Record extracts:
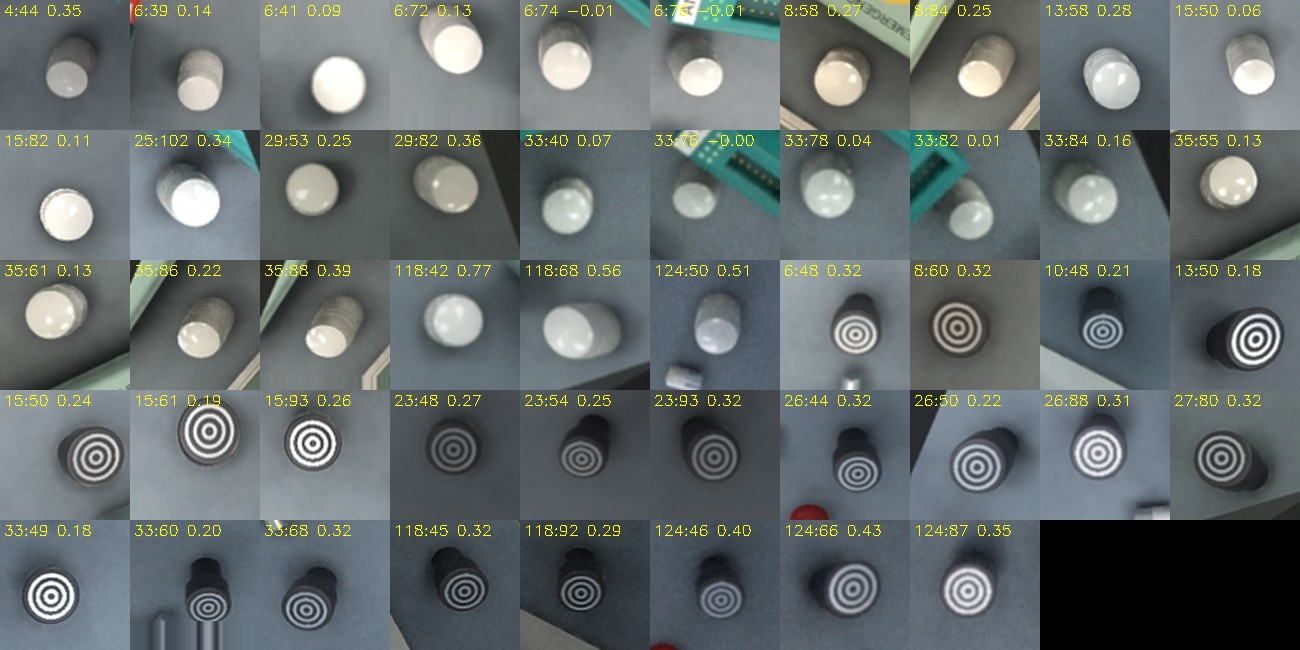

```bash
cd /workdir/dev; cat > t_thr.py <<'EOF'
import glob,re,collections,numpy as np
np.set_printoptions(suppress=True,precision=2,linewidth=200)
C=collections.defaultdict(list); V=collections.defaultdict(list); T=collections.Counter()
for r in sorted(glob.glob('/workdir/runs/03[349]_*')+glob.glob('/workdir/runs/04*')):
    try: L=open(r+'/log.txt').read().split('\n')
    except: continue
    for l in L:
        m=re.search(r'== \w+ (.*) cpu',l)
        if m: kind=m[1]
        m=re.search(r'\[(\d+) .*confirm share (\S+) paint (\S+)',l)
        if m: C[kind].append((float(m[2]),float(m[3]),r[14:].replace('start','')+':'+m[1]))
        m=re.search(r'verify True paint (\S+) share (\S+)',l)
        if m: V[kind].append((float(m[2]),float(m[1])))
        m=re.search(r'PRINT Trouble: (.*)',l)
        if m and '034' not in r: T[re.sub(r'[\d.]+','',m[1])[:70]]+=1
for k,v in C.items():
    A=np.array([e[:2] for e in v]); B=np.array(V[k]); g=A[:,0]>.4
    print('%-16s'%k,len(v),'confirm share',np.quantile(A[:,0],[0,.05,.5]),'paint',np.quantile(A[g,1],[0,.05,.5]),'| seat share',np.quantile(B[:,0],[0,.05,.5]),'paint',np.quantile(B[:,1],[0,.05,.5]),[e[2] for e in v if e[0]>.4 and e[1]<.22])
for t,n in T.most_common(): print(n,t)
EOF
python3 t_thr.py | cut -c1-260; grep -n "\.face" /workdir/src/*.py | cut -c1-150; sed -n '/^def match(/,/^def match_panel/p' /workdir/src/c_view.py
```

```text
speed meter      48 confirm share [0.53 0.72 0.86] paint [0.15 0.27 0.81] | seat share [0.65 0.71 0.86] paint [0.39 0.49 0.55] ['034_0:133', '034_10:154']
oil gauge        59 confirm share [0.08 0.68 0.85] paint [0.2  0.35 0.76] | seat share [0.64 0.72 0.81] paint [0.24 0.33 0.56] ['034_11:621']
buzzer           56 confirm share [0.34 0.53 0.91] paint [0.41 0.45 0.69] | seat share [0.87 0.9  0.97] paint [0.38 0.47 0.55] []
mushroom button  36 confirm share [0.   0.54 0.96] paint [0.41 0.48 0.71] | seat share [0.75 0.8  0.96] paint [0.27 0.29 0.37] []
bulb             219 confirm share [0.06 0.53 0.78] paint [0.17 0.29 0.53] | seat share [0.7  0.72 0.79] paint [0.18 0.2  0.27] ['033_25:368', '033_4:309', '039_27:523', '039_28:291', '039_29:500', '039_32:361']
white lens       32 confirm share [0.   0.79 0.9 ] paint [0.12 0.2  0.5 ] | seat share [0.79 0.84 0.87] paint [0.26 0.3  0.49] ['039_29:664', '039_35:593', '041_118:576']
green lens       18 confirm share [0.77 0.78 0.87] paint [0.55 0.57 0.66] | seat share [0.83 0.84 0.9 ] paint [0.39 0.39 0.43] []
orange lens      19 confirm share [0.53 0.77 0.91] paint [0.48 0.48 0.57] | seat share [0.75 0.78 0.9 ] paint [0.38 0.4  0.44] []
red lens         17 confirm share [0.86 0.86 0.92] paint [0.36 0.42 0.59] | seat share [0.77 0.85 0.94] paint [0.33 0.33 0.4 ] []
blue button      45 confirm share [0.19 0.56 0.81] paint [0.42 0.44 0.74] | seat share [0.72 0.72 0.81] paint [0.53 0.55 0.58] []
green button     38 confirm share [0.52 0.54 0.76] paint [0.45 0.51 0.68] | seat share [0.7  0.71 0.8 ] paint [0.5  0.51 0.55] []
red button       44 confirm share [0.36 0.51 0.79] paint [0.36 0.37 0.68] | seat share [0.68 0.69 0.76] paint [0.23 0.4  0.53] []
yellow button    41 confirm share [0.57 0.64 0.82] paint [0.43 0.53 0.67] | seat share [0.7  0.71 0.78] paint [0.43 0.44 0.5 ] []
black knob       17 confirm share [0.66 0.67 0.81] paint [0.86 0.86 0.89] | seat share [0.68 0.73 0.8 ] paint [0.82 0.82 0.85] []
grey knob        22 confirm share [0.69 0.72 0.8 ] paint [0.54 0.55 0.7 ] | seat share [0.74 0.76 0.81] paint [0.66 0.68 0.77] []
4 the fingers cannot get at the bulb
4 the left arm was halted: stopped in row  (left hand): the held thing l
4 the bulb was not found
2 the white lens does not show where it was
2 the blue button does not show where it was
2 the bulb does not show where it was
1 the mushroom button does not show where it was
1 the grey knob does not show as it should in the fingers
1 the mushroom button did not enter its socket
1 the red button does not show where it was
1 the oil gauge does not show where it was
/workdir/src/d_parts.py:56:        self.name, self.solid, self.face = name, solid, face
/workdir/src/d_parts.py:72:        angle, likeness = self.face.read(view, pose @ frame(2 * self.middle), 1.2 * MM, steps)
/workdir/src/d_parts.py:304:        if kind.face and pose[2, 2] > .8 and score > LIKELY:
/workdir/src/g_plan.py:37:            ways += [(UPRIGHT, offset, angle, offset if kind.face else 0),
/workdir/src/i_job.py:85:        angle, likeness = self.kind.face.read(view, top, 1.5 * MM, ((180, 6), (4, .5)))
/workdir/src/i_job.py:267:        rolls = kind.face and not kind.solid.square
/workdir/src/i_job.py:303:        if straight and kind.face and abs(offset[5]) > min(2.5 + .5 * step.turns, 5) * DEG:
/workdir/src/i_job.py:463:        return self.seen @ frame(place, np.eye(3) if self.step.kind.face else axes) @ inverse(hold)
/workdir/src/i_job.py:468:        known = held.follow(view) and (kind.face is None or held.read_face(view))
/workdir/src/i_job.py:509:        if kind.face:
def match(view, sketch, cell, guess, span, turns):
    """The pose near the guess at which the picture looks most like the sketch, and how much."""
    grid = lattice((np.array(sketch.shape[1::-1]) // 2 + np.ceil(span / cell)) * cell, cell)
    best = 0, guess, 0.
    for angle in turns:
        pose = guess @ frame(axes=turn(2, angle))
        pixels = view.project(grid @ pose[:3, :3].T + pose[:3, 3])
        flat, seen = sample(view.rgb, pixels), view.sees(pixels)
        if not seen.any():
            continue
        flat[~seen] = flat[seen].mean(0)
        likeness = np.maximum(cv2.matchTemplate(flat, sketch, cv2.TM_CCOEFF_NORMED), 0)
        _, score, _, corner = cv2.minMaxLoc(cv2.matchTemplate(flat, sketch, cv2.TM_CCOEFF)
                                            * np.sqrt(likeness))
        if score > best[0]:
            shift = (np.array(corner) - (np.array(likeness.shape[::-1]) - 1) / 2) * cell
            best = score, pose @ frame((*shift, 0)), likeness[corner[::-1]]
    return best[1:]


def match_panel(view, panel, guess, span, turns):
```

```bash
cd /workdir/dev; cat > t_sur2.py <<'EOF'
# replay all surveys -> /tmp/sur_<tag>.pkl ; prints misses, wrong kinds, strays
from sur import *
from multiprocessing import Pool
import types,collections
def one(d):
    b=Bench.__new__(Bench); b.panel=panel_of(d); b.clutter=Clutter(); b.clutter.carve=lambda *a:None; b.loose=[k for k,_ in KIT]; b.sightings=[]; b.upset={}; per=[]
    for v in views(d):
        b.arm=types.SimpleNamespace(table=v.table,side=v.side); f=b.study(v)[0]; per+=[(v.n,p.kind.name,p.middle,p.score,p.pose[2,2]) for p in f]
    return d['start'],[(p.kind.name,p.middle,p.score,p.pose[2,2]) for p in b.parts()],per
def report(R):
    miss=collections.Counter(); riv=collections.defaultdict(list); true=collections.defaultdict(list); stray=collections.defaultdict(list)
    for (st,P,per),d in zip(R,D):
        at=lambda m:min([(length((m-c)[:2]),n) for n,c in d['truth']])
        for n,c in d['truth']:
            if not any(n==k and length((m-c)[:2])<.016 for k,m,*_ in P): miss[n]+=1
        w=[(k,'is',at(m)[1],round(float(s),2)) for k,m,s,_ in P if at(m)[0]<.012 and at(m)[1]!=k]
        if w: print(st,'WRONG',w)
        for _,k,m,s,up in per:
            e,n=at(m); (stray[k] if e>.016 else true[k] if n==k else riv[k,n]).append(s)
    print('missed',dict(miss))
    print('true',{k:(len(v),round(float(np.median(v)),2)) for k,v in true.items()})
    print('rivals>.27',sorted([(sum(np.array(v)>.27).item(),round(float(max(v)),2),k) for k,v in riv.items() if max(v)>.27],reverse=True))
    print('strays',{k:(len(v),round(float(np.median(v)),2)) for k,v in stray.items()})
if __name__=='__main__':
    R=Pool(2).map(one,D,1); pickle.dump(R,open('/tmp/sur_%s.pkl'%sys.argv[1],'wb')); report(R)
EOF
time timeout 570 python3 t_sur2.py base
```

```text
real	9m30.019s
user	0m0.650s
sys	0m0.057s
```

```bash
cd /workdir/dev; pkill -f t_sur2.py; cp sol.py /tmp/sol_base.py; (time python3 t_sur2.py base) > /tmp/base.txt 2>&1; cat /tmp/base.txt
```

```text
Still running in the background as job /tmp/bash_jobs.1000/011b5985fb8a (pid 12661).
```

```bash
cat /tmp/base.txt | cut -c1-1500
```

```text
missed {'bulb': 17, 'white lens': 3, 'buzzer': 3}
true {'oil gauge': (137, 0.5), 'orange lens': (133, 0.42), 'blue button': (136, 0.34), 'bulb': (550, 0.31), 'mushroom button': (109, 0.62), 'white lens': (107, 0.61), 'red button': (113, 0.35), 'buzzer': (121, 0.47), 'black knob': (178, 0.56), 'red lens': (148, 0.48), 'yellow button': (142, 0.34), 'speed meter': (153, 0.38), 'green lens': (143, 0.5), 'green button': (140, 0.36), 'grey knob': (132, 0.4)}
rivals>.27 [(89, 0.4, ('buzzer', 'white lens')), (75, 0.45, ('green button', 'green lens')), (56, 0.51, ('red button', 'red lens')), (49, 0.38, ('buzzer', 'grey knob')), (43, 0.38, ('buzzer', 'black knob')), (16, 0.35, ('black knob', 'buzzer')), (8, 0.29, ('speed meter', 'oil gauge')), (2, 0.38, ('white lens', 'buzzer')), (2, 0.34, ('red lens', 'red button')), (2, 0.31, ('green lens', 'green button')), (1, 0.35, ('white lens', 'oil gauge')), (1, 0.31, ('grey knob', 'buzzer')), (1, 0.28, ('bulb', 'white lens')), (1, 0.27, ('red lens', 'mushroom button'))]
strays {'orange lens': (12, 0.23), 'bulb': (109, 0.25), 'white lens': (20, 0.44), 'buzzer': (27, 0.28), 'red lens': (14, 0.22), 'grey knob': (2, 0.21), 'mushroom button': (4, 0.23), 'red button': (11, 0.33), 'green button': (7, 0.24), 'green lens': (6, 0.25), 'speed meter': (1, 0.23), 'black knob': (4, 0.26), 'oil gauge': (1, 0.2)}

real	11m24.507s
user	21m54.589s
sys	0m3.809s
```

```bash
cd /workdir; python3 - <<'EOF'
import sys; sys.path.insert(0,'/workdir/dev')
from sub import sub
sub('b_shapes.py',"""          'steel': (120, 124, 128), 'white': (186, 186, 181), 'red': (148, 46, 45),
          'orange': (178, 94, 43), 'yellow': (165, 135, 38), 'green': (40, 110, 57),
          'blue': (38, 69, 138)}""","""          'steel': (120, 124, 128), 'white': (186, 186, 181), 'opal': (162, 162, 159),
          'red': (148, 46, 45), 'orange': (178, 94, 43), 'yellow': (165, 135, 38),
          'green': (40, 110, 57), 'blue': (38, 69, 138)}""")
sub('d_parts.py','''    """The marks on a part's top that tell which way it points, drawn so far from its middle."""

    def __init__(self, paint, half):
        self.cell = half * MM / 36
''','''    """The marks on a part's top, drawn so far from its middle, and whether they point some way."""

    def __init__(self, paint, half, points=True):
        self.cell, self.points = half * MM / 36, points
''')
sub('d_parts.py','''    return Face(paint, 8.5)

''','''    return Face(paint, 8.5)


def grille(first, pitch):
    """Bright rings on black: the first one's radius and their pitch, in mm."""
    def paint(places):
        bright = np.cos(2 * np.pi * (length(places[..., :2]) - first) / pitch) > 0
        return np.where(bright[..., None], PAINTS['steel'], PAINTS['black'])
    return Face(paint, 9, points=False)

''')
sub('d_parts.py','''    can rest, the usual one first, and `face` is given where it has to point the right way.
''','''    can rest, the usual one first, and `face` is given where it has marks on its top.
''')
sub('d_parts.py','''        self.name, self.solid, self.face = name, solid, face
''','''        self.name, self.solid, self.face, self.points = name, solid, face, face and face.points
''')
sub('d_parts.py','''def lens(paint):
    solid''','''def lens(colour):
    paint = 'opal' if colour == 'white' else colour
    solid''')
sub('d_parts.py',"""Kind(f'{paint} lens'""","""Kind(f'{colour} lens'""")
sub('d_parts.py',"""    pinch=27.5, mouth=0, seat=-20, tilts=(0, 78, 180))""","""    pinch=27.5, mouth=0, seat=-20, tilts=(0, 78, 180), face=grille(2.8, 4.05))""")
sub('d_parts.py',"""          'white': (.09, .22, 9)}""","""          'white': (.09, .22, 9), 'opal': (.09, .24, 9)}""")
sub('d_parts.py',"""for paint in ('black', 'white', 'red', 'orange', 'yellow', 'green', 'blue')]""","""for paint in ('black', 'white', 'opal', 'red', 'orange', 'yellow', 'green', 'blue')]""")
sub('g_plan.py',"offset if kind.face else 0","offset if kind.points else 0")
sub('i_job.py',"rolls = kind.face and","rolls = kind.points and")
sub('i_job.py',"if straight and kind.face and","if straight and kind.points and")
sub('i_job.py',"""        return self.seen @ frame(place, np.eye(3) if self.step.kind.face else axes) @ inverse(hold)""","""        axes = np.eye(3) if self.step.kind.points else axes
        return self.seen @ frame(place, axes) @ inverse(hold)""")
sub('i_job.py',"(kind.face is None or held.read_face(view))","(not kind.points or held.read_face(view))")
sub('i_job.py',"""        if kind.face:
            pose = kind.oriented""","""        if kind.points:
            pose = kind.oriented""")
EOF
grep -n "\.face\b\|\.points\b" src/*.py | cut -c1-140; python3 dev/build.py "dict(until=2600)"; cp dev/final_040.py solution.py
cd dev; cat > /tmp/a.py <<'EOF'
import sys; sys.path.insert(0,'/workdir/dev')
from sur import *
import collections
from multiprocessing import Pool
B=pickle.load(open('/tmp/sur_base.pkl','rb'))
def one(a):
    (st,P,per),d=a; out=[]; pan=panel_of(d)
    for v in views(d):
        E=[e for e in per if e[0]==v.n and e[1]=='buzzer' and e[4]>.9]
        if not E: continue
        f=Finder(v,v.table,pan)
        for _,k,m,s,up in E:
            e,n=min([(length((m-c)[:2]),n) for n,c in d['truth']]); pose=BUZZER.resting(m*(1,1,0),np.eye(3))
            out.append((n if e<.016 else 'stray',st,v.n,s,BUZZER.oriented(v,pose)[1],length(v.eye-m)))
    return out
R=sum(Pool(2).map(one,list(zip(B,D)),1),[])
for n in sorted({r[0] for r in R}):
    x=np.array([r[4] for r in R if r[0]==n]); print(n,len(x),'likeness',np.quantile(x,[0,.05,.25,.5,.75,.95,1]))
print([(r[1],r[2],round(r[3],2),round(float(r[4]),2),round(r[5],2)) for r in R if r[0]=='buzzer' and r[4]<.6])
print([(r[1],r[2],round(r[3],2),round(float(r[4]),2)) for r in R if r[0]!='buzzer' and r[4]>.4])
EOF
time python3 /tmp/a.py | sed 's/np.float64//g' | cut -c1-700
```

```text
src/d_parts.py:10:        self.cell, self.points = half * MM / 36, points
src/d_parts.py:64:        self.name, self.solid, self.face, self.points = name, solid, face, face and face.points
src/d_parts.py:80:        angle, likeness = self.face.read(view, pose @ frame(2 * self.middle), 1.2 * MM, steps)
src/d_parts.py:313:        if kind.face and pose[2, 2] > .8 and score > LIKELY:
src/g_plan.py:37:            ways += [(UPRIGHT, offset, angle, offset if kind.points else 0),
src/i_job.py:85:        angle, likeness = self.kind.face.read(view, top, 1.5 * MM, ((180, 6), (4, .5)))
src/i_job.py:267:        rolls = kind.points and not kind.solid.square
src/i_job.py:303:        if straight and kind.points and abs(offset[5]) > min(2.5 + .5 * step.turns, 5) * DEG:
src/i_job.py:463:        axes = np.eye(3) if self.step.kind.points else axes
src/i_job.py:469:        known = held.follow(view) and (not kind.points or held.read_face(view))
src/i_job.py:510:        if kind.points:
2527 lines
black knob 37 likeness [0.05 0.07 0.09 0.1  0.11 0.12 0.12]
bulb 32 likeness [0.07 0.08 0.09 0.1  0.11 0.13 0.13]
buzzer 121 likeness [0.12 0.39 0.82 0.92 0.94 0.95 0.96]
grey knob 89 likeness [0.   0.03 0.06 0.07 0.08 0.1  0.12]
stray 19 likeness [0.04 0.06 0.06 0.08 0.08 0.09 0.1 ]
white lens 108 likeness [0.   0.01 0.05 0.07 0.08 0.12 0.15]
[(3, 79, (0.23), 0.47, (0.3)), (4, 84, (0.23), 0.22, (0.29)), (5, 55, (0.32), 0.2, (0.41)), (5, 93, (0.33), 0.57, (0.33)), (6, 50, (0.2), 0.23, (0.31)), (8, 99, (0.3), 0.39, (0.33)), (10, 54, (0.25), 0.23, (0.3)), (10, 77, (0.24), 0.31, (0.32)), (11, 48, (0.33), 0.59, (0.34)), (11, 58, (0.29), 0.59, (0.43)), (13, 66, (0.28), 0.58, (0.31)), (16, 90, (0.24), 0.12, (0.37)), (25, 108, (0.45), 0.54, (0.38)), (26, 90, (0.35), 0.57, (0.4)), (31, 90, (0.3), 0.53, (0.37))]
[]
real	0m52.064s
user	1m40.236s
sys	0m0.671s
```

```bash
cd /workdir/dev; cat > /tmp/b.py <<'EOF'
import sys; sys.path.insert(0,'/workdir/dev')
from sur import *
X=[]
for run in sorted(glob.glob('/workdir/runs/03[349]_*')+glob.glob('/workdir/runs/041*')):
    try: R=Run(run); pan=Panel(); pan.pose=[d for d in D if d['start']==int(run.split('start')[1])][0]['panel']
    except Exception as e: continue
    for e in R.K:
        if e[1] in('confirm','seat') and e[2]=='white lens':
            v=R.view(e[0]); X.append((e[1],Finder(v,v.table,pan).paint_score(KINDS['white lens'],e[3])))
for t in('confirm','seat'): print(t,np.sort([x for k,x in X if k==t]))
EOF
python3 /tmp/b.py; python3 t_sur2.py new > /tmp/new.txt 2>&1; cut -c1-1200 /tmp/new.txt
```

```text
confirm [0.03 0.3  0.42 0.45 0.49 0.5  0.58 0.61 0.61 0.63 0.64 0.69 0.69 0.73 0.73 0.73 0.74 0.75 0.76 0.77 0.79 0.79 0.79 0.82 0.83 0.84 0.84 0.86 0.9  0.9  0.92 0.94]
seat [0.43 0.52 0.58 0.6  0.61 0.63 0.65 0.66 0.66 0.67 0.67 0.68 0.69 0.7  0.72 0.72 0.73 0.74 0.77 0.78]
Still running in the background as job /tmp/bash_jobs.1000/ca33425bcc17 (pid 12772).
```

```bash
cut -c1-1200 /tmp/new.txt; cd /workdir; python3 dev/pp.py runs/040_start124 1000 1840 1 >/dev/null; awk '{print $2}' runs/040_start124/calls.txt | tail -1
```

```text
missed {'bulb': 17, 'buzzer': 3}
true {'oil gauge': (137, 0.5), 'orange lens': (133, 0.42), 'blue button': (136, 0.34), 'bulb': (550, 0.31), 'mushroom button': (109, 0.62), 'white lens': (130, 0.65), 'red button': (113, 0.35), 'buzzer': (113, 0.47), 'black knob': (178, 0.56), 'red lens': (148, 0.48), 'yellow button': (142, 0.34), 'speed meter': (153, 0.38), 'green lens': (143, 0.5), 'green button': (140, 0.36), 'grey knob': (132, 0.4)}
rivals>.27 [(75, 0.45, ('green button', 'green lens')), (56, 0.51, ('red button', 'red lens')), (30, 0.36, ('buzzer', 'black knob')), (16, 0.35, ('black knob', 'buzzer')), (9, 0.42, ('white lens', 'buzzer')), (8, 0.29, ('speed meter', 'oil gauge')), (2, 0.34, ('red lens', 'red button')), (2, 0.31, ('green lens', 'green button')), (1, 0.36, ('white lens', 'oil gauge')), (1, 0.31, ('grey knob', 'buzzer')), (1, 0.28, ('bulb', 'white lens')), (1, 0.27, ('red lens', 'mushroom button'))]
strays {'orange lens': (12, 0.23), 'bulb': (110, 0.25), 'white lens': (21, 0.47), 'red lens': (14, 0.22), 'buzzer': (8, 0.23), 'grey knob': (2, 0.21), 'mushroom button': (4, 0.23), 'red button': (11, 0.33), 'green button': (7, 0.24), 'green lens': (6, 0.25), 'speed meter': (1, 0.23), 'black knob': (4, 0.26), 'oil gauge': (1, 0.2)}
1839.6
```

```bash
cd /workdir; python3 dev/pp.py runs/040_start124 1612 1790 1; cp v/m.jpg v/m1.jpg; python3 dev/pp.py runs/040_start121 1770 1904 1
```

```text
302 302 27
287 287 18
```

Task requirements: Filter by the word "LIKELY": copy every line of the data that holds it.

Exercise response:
/workdir/src/d_parts.py:304:        if kind.face and pose[2, 2] > .8 and score > LIKELY:
src/d_parts.py:313:        if kind.face and pose[2, 2] > .8 and score > LIKELY:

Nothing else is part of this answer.